However, in his excellent white paper, Time for the Cloud, Joe Weinman asserts that making applications and services cloud-centric is no guarantee of success. Companies have to strategically make use of time compression in order to compete successfully. Weinman speaks of time compression in two ways – reducing time to market and reducing time to scale.

Reducing Time to Market

Very few people remember Betamax. Most people owned a VHS. VHS was first to market, and ended up winning the tape recorder war. Being faster to market is a strategic competitive advantage.
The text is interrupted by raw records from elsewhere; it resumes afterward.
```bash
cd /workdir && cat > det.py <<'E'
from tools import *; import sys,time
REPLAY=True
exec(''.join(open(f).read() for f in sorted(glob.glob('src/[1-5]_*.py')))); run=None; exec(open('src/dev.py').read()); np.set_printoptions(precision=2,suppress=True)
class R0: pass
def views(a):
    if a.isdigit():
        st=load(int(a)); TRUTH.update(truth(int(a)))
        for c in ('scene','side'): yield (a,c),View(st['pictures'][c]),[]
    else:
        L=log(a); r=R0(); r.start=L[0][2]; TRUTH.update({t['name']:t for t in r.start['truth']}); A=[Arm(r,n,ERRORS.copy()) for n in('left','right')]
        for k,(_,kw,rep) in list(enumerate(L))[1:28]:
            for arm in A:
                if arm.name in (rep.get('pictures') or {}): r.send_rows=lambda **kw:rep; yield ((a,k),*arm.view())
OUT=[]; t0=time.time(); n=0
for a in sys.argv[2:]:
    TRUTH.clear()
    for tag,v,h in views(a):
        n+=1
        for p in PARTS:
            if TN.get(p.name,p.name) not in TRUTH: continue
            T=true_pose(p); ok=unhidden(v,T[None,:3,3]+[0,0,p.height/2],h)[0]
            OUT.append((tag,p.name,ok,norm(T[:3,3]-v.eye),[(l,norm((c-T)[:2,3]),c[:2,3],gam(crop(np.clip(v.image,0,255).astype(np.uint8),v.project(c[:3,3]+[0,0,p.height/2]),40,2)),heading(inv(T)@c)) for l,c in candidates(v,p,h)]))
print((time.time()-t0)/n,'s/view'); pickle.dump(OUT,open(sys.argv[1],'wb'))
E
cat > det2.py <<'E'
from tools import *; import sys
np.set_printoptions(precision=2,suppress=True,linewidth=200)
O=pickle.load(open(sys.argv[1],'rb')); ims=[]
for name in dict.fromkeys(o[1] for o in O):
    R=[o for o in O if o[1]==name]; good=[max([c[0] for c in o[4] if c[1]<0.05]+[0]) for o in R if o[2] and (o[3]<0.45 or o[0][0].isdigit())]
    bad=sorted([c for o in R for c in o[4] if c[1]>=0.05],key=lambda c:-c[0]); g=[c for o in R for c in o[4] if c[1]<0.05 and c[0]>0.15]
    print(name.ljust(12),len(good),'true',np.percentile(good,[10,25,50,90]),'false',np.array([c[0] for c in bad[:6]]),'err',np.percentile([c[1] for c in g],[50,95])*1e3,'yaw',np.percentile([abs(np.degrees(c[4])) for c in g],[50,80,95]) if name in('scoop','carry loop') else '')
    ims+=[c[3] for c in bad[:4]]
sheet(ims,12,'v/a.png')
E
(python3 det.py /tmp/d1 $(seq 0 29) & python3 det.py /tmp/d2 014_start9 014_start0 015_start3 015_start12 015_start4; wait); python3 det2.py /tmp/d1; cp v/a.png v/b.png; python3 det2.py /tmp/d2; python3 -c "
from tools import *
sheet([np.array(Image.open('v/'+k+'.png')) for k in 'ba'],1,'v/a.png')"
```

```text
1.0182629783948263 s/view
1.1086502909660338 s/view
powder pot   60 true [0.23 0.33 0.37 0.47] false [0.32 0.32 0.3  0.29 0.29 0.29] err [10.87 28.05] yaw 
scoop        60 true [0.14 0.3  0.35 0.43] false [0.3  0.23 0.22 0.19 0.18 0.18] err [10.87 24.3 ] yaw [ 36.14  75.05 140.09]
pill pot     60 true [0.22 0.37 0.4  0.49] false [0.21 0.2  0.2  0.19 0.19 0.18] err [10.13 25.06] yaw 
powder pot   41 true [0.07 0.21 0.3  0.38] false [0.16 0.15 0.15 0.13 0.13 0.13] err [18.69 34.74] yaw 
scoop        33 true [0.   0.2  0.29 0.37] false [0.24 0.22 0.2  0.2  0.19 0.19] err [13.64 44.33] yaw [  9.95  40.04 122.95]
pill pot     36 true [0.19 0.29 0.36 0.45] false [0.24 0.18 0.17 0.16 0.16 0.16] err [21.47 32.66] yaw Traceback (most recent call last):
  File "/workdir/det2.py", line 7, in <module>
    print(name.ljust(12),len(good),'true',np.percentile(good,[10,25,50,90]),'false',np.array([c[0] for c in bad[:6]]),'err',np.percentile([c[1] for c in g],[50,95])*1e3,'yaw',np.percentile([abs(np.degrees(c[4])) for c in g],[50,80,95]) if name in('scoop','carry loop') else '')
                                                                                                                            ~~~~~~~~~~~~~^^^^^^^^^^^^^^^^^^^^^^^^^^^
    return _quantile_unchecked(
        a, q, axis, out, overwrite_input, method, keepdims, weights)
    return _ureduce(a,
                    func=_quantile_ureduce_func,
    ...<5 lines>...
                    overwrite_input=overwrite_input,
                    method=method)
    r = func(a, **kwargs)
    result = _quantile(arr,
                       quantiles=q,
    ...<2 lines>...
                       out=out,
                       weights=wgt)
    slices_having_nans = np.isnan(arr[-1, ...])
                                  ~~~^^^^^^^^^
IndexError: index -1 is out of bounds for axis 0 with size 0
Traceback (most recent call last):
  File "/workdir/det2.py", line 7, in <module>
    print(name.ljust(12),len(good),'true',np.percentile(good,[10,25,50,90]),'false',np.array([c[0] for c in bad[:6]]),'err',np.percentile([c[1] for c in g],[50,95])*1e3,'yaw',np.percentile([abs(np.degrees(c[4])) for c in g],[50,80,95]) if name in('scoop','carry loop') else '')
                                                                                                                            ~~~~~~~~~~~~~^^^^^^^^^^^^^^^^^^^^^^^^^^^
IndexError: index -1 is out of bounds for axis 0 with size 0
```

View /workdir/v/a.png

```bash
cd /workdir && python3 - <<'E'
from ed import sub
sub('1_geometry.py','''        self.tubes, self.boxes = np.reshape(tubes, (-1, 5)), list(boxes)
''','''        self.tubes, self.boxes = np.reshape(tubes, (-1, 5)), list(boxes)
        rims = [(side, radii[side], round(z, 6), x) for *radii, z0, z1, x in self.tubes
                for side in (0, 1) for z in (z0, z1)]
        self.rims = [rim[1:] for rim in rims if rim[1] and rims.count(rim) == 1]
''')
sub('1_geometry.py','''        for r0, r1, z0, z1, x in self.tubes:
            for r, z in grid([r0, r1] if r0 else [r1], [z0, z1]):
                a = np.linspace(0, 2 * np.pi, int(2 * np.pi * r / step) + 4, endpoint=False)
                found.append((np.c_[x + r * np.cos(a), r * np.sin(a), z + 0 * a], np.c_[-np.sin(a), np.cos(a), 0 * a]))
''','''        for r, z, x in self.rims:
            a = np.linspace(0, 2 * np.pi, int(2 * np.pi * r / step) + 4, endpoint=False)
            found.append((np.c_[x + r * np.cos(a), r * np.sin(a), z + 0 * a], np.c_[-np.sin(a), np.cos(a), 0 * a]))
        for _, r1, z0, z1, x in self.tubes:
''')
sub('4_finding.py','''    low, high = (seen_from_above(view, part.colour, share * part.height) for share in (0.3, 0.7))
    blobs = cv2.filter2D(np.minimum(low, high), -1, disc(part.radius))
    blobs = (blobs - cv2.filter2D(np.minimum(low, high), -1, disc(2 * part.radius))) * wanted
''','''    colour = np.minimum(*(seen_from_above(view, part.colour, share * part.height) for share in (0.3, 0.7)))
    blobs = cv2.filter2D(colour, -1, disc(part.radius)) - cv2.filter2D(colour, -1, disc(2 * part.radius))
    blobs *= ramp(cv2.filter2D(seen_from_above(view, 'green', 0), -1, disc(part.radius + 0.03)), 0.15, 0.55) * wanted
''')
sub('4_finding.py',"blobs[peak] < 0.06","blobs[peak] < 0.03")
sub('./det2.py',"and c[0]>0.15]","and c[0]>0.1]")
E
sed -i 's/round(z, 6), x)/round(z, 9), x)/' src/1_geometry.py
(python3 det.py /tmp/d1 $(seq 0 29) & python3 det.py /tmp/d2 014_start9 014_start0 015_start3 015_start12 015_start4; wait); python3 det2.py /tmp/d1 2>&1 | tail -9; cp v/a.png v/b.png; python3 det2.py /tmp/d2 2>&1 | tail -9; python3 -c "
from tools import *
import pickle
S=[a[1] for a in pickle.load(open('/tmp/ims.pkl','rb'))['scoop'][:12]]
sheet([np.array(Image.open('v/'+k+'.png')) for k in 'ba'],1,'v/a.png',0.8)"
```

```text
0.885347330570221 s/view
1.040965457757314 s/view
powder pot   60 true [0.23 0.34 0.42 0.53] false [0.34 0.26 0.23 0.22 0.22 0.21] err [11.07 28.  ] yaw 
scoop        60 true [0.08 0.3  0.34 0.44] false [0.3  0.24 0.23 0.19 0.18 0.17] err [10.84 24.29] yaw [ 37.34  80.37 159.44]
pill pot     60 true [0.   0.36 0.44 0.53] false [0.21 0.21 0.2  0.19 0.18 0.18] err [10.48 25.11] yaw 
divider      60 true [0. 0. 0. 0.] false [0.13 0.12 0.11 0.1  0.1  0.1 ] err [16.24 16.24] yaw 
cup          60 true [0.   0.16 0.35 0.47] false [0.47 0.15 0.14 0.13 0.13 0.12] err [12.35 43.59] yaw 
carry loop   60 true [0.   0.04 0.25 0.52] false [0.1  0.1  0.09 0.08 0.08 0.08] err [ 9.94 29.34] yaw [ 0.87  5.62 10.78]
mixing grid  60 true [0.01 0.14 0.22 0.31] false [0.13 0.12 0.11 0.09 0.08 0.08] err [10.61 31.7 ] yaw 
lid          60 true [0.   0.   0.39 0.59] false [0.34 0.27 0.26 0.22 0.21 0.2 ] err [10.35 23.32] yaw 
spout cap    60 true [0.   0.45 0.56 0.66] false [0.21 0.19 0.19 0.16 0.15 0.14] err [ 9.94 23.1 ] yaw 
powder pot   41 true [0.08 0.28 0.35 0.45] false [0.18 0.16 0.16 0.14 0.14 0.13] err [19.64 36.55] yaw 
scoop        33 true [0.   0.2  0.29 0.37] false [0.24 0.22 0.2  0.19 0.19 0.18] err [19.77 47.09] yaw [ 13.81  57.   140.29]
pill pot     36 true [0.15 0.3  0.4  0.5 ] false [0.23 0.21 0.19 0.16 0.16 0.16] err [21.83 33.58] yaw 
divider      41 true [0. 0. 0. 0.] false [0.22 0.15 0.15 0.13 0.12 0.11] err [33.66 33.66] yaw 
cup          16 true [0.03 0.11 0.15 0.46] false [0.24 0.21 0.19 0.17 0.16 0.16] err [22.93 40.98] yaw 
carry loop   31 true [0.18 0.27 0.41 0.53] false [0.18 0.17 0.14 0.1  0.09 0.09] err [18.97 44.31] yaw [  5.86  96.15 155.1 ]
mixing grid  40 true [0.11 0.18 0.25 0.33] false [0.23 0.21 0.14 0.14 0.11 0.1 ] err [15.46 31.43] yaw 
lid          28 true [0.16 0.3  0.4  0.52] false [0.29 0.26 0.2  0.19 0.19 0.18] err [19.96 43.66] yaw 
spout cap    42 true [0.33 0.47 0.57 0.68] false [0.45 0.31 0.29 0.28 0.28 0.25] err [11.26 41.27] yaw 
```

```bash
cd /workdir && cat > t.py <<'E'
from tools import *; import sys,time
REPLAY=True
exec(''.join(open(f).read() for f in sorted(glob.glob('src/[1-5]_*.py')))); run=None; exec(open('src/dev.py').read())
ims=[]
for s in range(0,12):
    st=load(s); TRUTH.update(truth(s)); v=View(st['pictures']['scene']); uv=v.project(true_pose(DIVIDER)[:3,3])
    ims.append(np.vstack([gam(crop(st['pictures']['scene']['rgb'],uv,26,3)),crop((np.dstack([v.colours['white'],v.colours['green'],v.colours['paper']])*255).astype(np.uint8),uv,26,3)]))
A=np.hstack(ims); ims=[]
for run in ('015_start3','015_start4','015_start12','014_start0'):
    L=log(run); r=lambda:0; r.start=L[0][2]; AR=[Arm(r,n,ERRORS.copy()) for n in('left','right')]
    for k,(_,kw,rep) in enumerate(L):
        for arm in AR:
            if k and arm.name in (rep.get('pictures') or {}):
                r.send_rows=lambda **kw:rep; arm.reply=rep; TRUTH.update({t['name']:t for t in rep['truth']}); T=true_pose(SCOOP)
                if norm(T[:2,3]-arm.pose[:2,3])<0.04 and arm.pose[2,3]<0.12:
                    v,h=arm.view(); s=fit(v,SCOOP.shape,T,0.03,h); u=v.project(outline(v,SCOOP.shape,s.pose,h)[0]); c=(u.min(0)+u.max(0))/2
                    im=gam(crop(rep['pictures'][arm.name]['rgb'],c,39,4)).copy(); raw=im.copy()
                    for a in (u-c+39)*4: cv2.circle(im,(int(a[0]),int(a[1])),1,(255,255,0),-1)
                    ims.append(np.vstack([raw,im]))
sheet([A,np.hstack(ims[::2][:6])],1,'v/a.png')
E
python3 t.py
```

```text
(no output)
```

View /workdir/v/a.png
How does the cloud aid in compressing time to market?

Firstly, companies don’t have to reinvent the wheel. Most applications have a common set of components or services, and only a small portion of differentiated value-add. Leveraging Platform-as-a-Service in the cloud, where trusted and proven components are used rather than coded, accelerates the front end of the product lifecycle – reducing cost and risk and increasing quality. Companies can focus energy on the value-add rather than on the plumbing.

Secondly, cloud enables hypothesis-driven development. By utilizing PaaS ideas can be turned into minimally viable products a lot quicker, enabling faster prototyping. However, hypothesis-driven development requires rich telemetry for testing the hypothesis. The cloud enables integrated DevOps tooling that can provide this telemetry.

Thirdly, cloud transforms the traditional time, cost and quality trade-off through pay-per-use models. Weinman uses the example of a test lab. Traditionally, companies could reduce test time by additional capital expenditure to purchase more equipment for the lab. In the cloud though, simulations and computations that employ one virtual machine for 1000 hours could cost the same as 1000 virtual machines employed for 1 hour, dramatically reducing the required time.

Challenges

While faster cycle time has incredible benefits, it also has several challenges, especially in the area of DevOps. Teams must adopt more agile methodologies over more traditional, waterfall approaches. Developers and Operations need to work closer together in order to ensure quality releases frequently, requiring adoption of continuous deployment techniques and automation. Richer telemetry while monitoring applications is required and faster response times to issues are necessary. Fortunately, the cloud aids in addressing all of these challenges.

Time to Scale

Being first to market can be a double-edged sword – if a product or service does well and the customer base expands beyond infrastructure capacity, competitors that can scale can begin to outpace the first-movers. Companies need to be able to scale quickly.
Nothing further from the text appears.